Key Takeaways
The Total Value Locked (TVL) of the Ethereum-based synthetic dollar protocol project Ethena (ENA) is racing toward $6 billion. This development comes after the project confirmed that it had secured a new $100 million fund to build another stablecoin.
Despite the TVL surge, ENA failed to rally. Instead, the token dropped to $0.40, bringing its year-to-date (YTD) loss to 60%.
This divergence between ENA’s price and the rising capital Ethena attracts appears to be a cause for concern.
In this analysis, CCN uncovers the key factors preventing ENA from aligning with Ethena’s surging fundamentals—and why the token’s price may continue to lag despite the protocol’s growing adoption.
In November 2024, Ethena’s TVL was less than $3 billion. However, as of this writing, DeFiLlama data reveals that it is only inches from hitting $6 billion.
TVL represents the total value of assets locked in a protocol. A higher TVL indicates strong investor interest and confidence in the yield a protocol can offer. Conversely, a decrease indicates that market participants have lost trust in the project involved.
However, Ethena’s TVL surge was not random. While other protocols saw declines, the project maintained its position, driven by increased funding.
According to a Feb. 24 report from Bloomberg , Ethena has secured $100 million in funding to develop a token similar to USDe. USDe is Ethena’s synthetic dollar, whose market cap has exceeded $6 billion in record time.
Interestingly, this development aligns with Ethena’s 2025 goal s, as revealed by founder Guy Young in January.

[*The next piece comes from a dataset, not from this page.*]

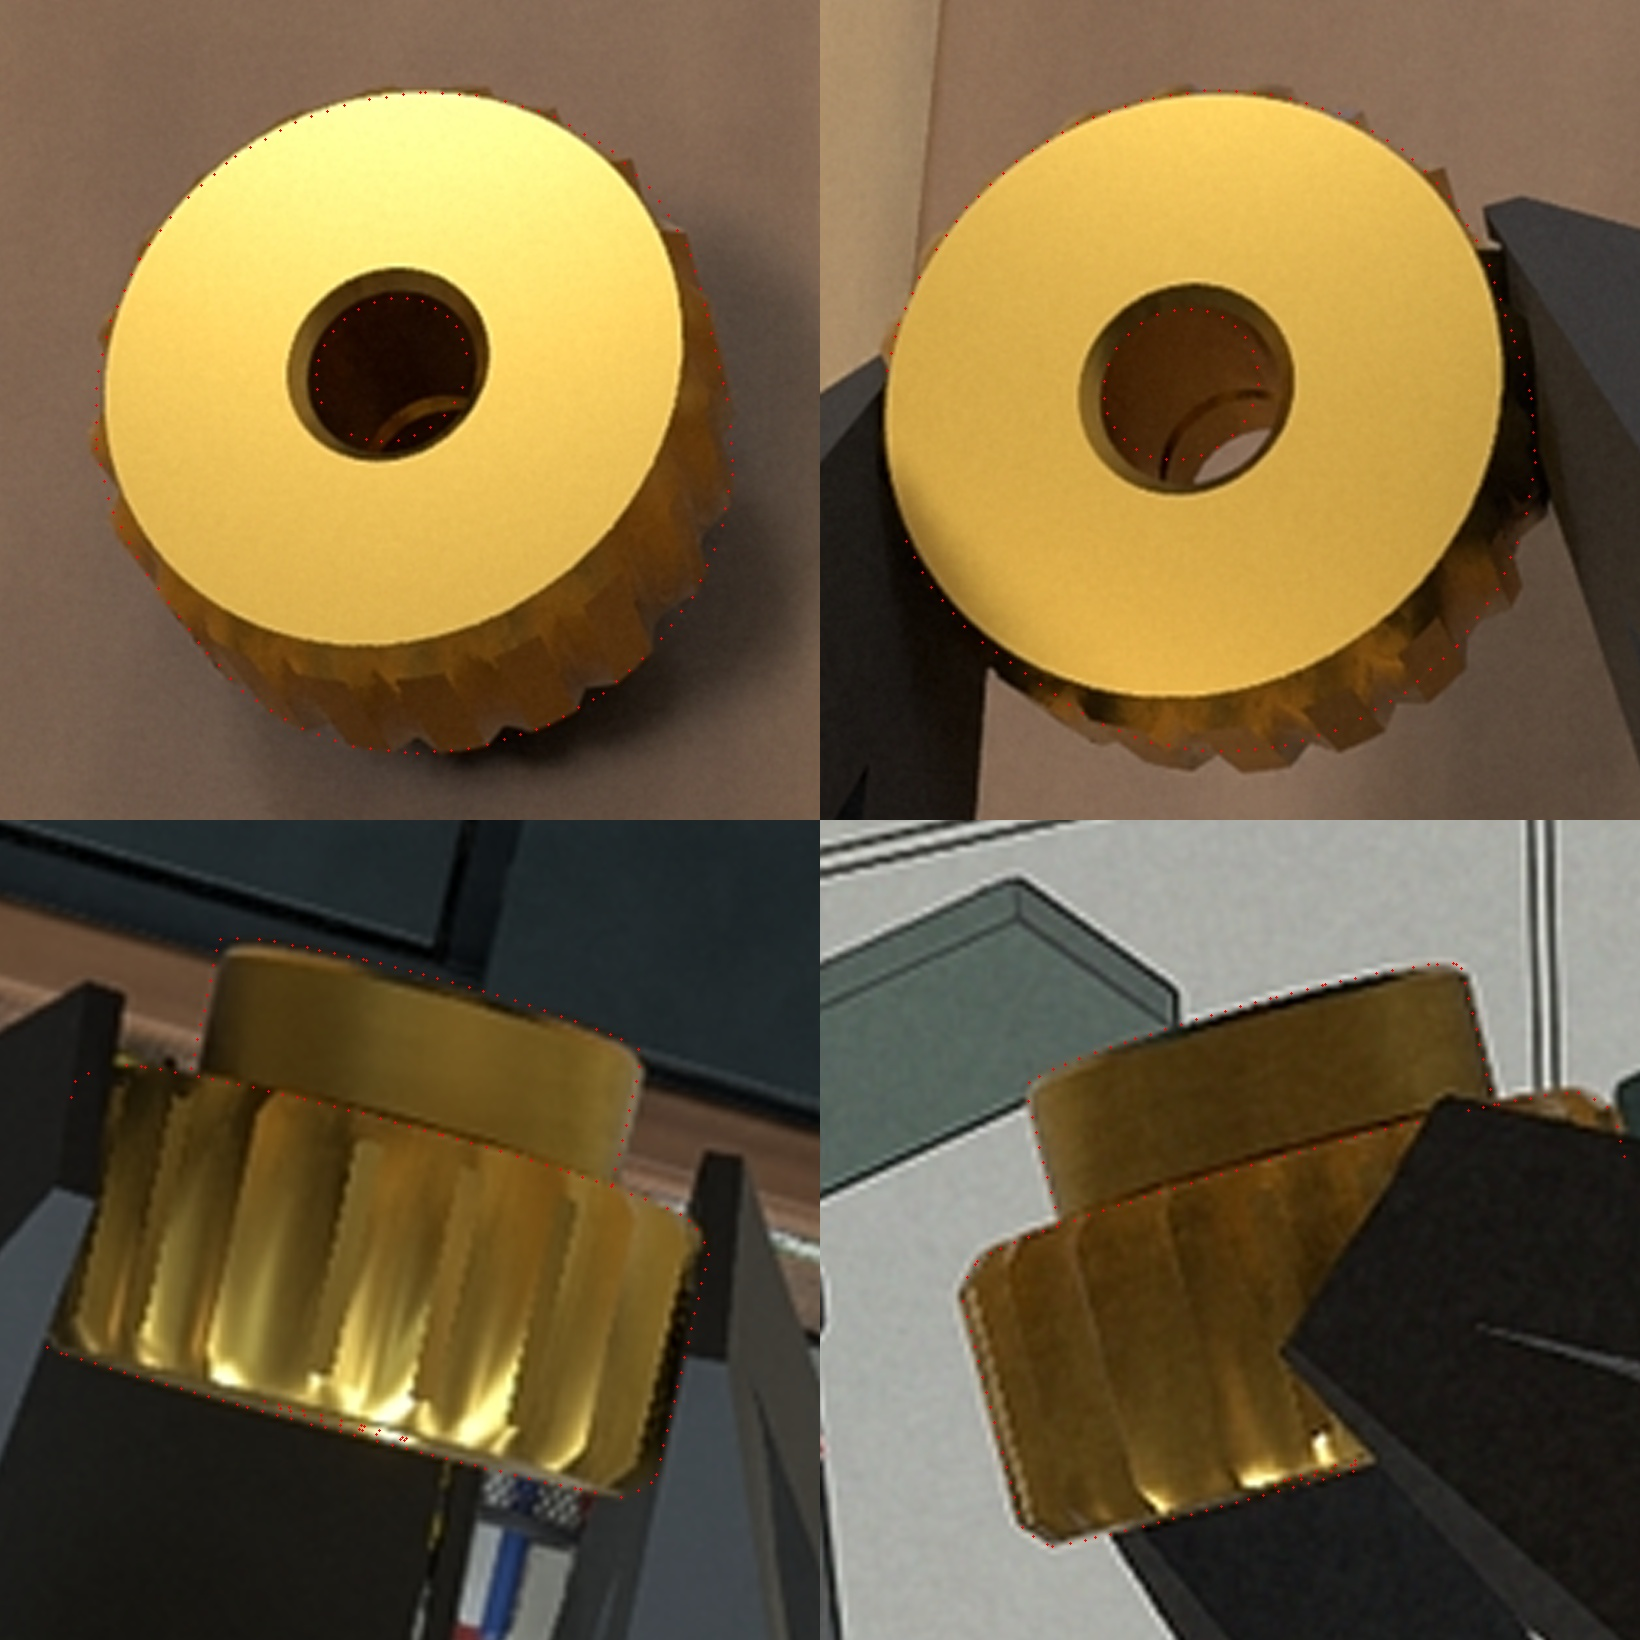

In the blog post, they shared that the project plans to launch a similar token specifically designed for regulated financial institutions.
While Ethena strives to increase adoption, ENA’s price has become a shadow of its previous run of $1.52, which has also affected its holders.
Based on Santiment’s data, the Market Value to Realized Value (MVRV) Long/Short difference had dropped to 50%. In January, this same metric was near 140%.
The MVRV Long/Short difference checks whether short-term holders have more unrealized profits than their long-term counterparts.
When it rises, it indicates that long-term holders have more gains, which is a bullish sign. Thus, this decline indicates that short-term holders hold more profits.
If this reading declines, ENA’s price might continue to fall, indicating a bearish sign.
Meanwhile, on the 4-hour chart, ENA’s price is likely to erase some of its losses. According to the image below, the altcoin’s fall from $0.82 to $0.40 has led to the formation of a falling wedge.
A falling wedge is a pattern formed by two descending trend lines—one for lower highs and the other for lower lows. As long as buying pressure increases, this pattern indicates a possible bullish reversal.
If this trend continues, ENA might breach the overhead resistance at $0.50. Once validated, this could lead to a breakout toward $0.60 at the 0.618 Fibonacci level.
In a highly bullish scenario, the token could climb as high as $0.76.
Alternatively, if the price drops below the $0.37 underlying support, this rally might not happen. Instead, ENA could close to its all-time low.